Inundation prediction in tropical wetlands from JULES-CaMa-Flood global land surface simulations
- 1UK Centre for Ecology and Hydrology (UKCEH), Maclean Building, Wallingford OX10 8BB, U.K.
- 2School of Geography and the Environment, University of Oxford, South Parks Road, Oxford OX1 3QY, U.K.
- 3Institute of Industrial Science, University of Tokyo, 4 Chome-6-1 Komaba, Meguro City, Tokyo 153-8505, Japan
- 4Meteorological Surveillance and Forecasting Group, DT Catalonia, Agencia Estatal de Meteorología (AEMET), Barcelona, Spain
- 5CNRS, Laboratoire d’Etude du Rayonnement et de la Matière en Astrophysique et Atmosphères (LERMA), Observatoire de Paris, 61 avenue de l’Observatoire, 75014 Paris, France
- 6Estellus, 93 Boulevard de Sébastopol, 75002 Paris, France
- 1UK Centre for Ecology and Hydrology (UKCEH), Maclean Building, Wallingford OX10 8BB, U.K.
- 2School of Geography and the Environment, University of Oxford, South Parks Road, Oxford OX1 3QY, U.K.

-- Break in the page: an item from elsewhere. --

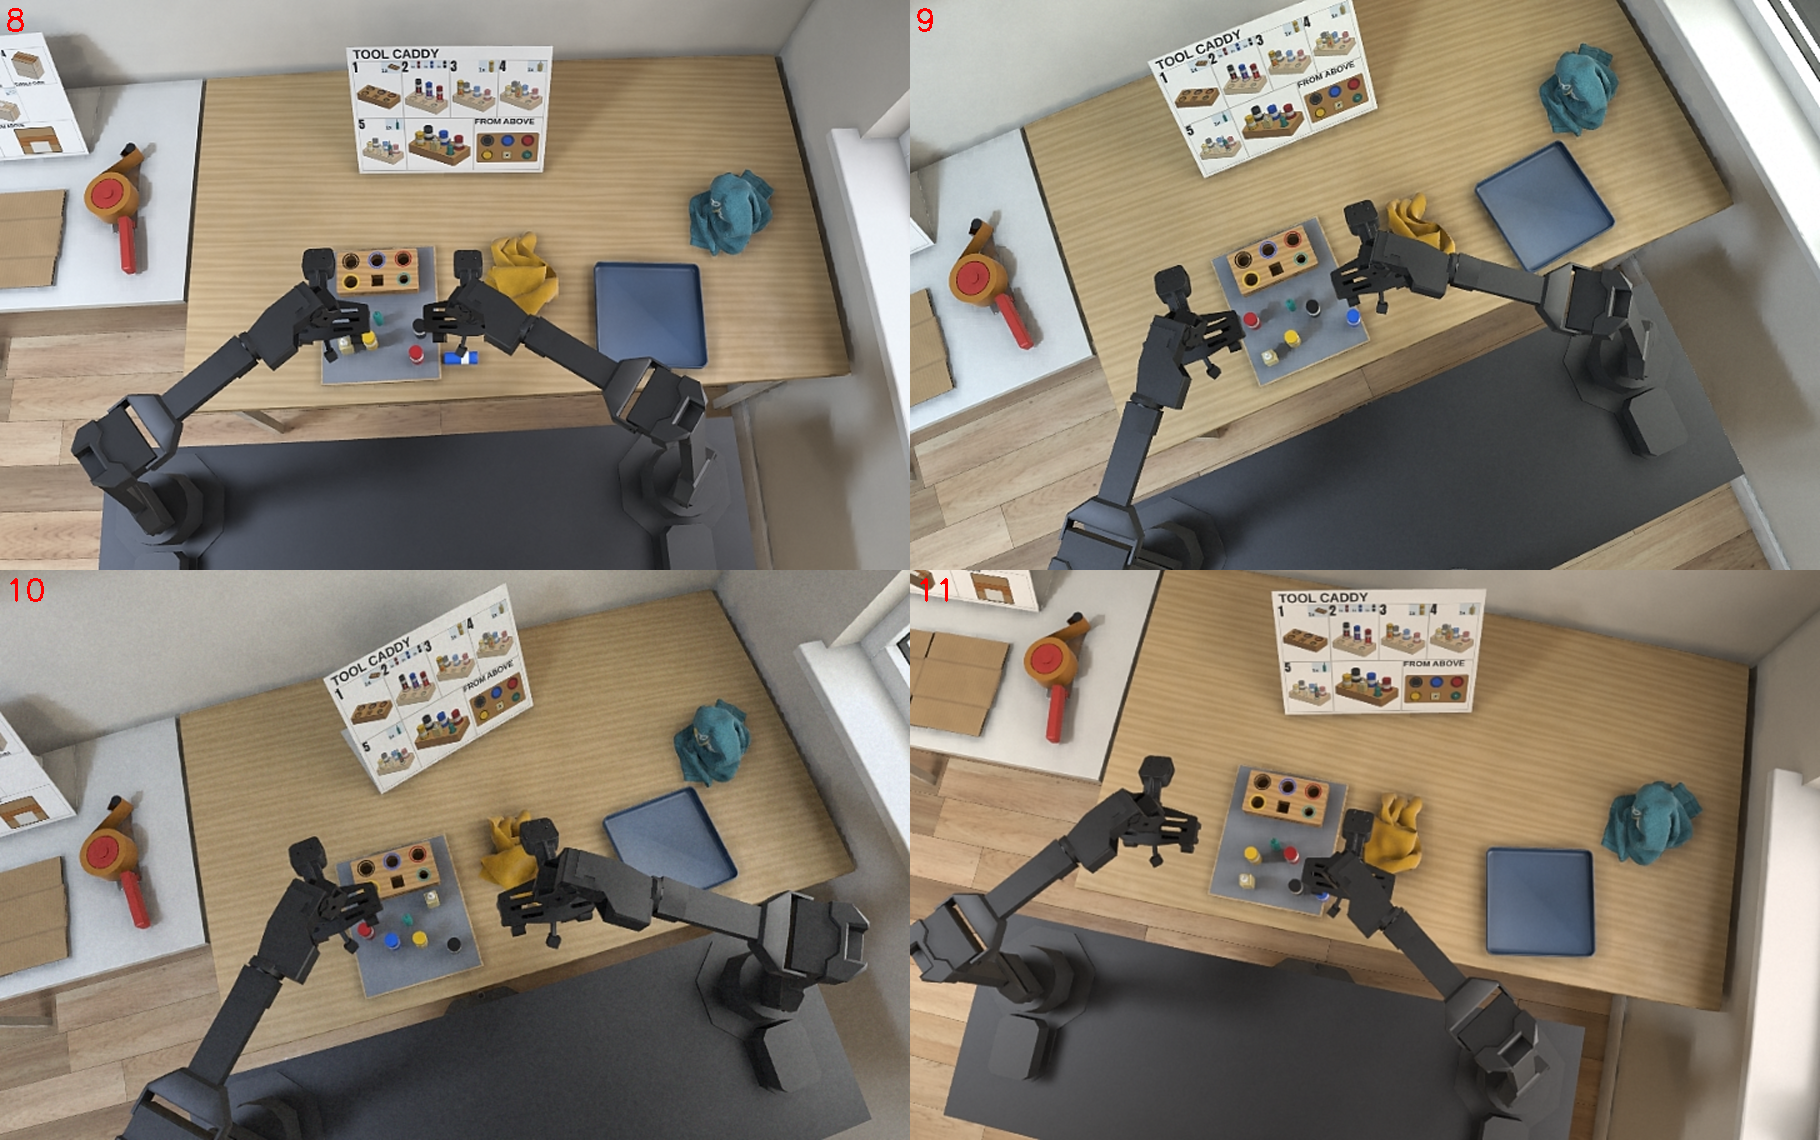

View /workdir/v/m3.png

- 3Institute of Industrial Science, University of Tokyo, 4 Chome-6-1 Komaba, Meguro City, Tokyo 153-8505, Japan
- 4Meteorological Surveillance and Forecasting Group, DT Catalonia, Agencia Estatal de Meteorología (AEMET), Barcelona, Spain
- 5CNRS, Laboratoire d’Etude du Rayonnement et de la Matière en Astrophysique et Atmosphères (LERMA), Observatoire de Paris, 61 avenue de l’Observatoire, 75014 Paris, France
- 6Estellus, 93 Boulevard de Sébastopol, 75002 Paris, France
Abstract. Wetlands play a key role in hydrological and biogeochemical cycles and provide multiple ecosystem services to society. However, reliable data on the extent of global inundated areas and the magnitude of their contribution to local hydrological dynamics remain surprisingly uncertain. Global hydrological models and Land Surface Models (LSMs) include only the most major inundation sources and mechanisms, therefore quantifying the uncertainties in available data sources remains a challenge. We address these problems by taking a leading global data product on inundation extents (GIEMS) and matching against predictions from a sophisticated global hydrodynamic model (CaMa-Flood) that uses runoff data generated from the JULES land surface model. The ability of the model to reproduce patterns and dynamics showed by the observational product is assessed in a number of case studies across the tropics (including the Sudd, Pantanal, Congo and Amazon), which show that it performs well in large wetland regions, with a good match between corresponding seasonal cycles. However, at finer spatial scale, water inputs (e.g. groundwater inflow to wetland) may become underestimated in comparison to water outputs (e.g. infiltration and evaporation from wetland); or the opposite may occur, depending on the wetland concerned. Additionally, some wetlands display a clear spatial displacement between observed and simulated inundation as a result of over- or under-estimation of overbank flooding upstream. This study provides timely data that can contribute to our current ability to make critical predictions of inundation events at both regional and global levels.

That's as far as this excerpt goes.